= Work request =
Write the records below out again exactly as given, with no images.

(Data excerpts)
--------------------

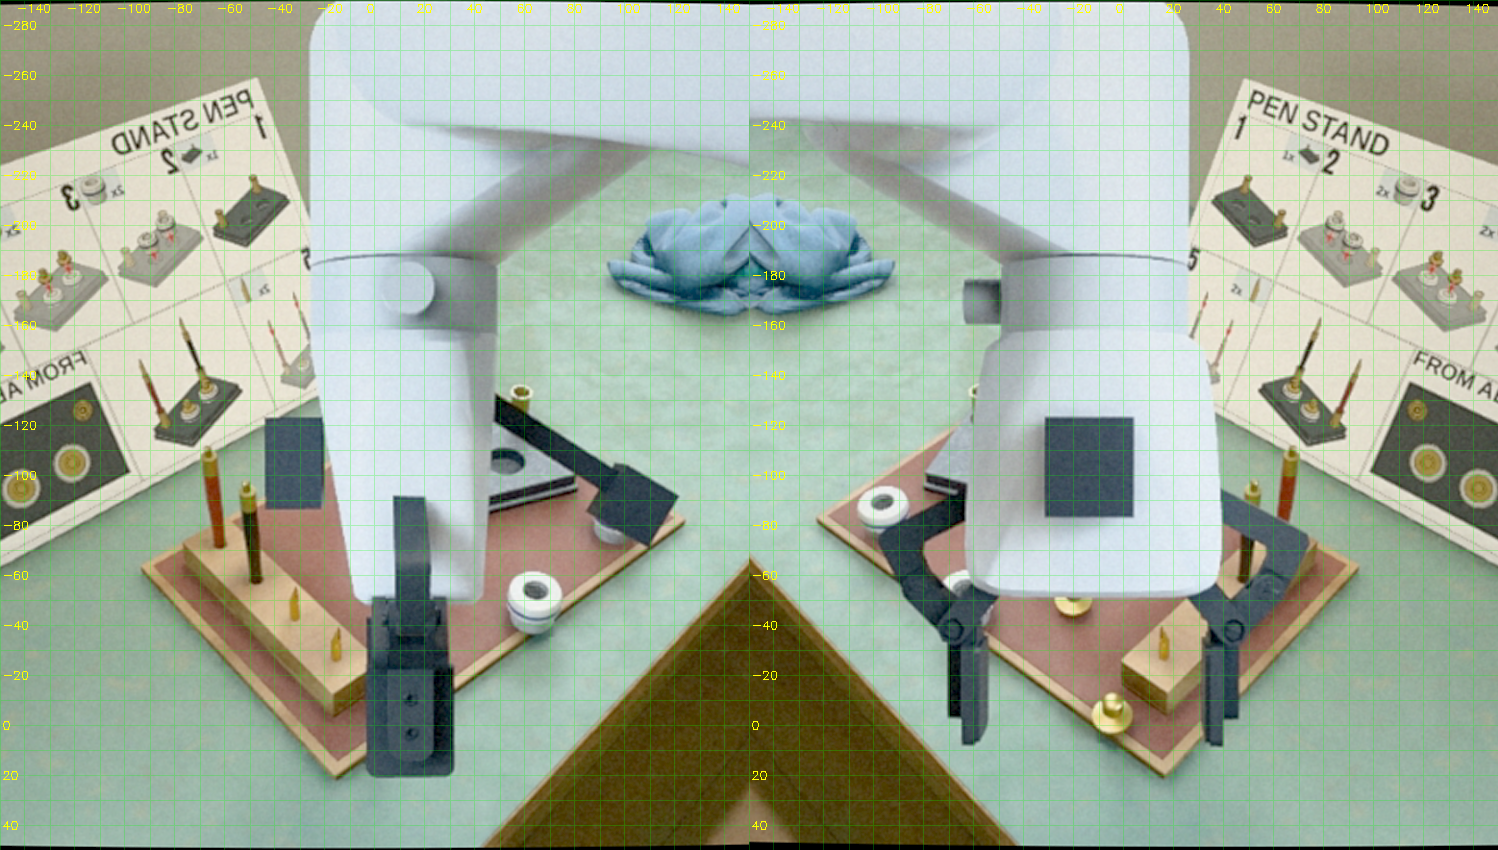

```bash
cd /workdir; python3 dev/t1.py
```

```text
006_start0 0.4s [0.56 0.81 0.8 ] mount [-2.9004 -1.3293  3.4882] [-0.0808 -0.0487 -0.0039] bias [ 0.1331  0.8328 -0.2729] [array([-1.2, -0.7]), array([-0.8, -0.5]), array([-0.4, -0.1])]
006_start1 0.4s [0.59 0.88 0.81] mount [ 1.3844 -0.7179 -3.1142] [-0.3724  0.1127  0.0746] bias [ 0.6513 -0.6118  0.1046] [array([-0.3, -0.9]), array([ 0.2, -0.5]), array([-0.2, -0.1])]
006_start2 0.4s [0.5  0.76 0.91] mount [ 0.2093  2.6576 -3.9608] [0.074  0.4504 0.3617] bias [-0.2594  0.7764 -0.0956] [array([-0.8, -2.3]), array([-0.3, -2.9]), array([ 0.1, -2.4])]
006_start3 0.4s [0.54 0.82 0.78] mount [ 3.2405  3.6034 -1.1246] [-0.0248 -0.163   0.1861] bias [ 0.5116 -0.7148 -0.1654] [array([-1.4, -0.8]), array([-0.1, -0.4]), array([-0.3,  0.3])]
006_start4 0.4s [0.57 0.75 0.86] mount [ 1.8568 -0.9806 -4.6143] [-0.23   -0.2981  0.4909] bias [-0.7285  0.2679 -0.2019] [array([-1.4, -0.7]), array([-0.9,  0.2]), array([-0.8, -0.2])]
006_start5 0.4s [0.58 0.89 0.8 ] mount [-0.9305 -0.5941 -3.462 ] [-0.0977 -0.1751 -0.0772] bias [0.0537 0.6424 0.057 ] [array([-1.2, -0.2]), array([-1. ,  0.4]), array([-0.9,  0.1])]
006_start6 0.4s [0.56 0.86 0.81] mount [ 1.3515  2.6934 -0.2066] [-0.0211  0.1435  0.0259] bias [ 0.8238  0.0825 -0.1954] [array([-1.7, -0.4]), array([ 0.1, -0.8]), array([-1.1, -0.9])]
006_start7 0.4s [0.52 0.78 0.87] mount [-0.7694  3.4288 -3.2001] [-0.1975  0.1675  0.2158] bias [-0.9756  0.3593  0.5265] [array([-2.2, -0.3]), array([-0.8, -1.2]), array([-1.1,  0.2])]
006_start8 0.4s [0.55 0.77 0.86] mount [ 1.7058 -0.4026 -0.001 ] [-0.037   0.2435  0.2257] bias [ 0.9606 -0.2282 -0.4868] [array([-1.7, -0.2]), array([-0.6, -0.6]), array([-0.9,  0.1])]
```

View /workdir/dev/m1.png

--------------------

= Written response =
```bash
cd /workdir; python3 dev/t1.py
```

```text
006_start0 0.4s [0.56 0.81 0.8 ] mount [-2.9004 -1.3293  3.4882] [-0.0808 -0.0487 -0.0039] bias [ 0.1331  0.8328 -0.2729] [array([-1.2, -0.7]), array([-0.8, -0.5]), array([-0.4, -0.1])]
006_start1 0.4s [0.59 0.88 0.81] mount [ 1.3844 -0.7179 -3.1142] [-0.3724  0.1127  0.0746] bias [ 0.6513 -0.6118  0.1046] [array([-0.3, -0.9]), array([ 0.2, -0.5]), array([-0.2, -0.1])]
006_start2 0.4s [0.5  0.76 0.91] mount [ 0.2093  2.6576 -3.9608] [0.074  0.4504 0.3617] bias [-0.2594  0.7764 -0.0956] [array([-0.8, -2.3]), array([-0.3, -2.9]), array([ 0.1, -2.4])]
006_start3 0.4s [0.54 0.82 0.78] mount [ 3.2405  3.6034 -1.1246] [-0.0248 -0.163   0.1861] bias [ 0.5116 -0.7148 -0.1654] [array([-1.4, -0.8]), array([-0.1, -0.4]), array([-0.3,  0.3])]
006_start4 0.4s [0.57 0.75 0.86] mount [ 1.8568 -0.9806 -4.6143] [-0.23   -0.2981  0.4909] bias [-0.7285  0.2679 -0.2019] [array([-1.4, -0.7]), array([-0.9,  0.2]), array([-0.8, -0.2])]
006_start5 0.4s [0.58 0.89 0.8 ] mount [-0.9305 -0.5941 -3.462 ] [-0.0977 -0.1751 -0.0772] bias [0.0537 0.6424 0.057 ] [array([-1.2, -0.2]), array([-1. ,  0.4]), array([-0.9,  0.1])]
006_start6 0.4s [0.56 0.86 0.81] mount [ 1.3515  2.6934 -0.2066] [-0.0211  0.1435  0.0259] bias [ 0.8238  0.0825 -0.1954] [array([-1.7, -0.4]), array([ 0.1, -0.8]), array([-1.1, -0.9])]
006_start7 0.4s [0.52 0.78 0.87] mount [-0.7694  3.4288 -3.2001] [-0.1975  0.1675  0.2158] bias [-0.9756  0.3593  0.5265] [array([-2.2, -0.3]), array([-0.8, -1.2]), array([-1.1,  0.2])]
006_start8 0.4s [0.55 0.77 0.86] mount [ 1.7058 -0.4026 -0.001 ] [-0.037   0.2435  0.2257] bias [ 0.9606 -0.2282 -0.4868] [array([-1.7, -0.2]), array([-0.6, -0.6]), array([-0.9,  0.1])]
```

View /workdir/dev/m1.png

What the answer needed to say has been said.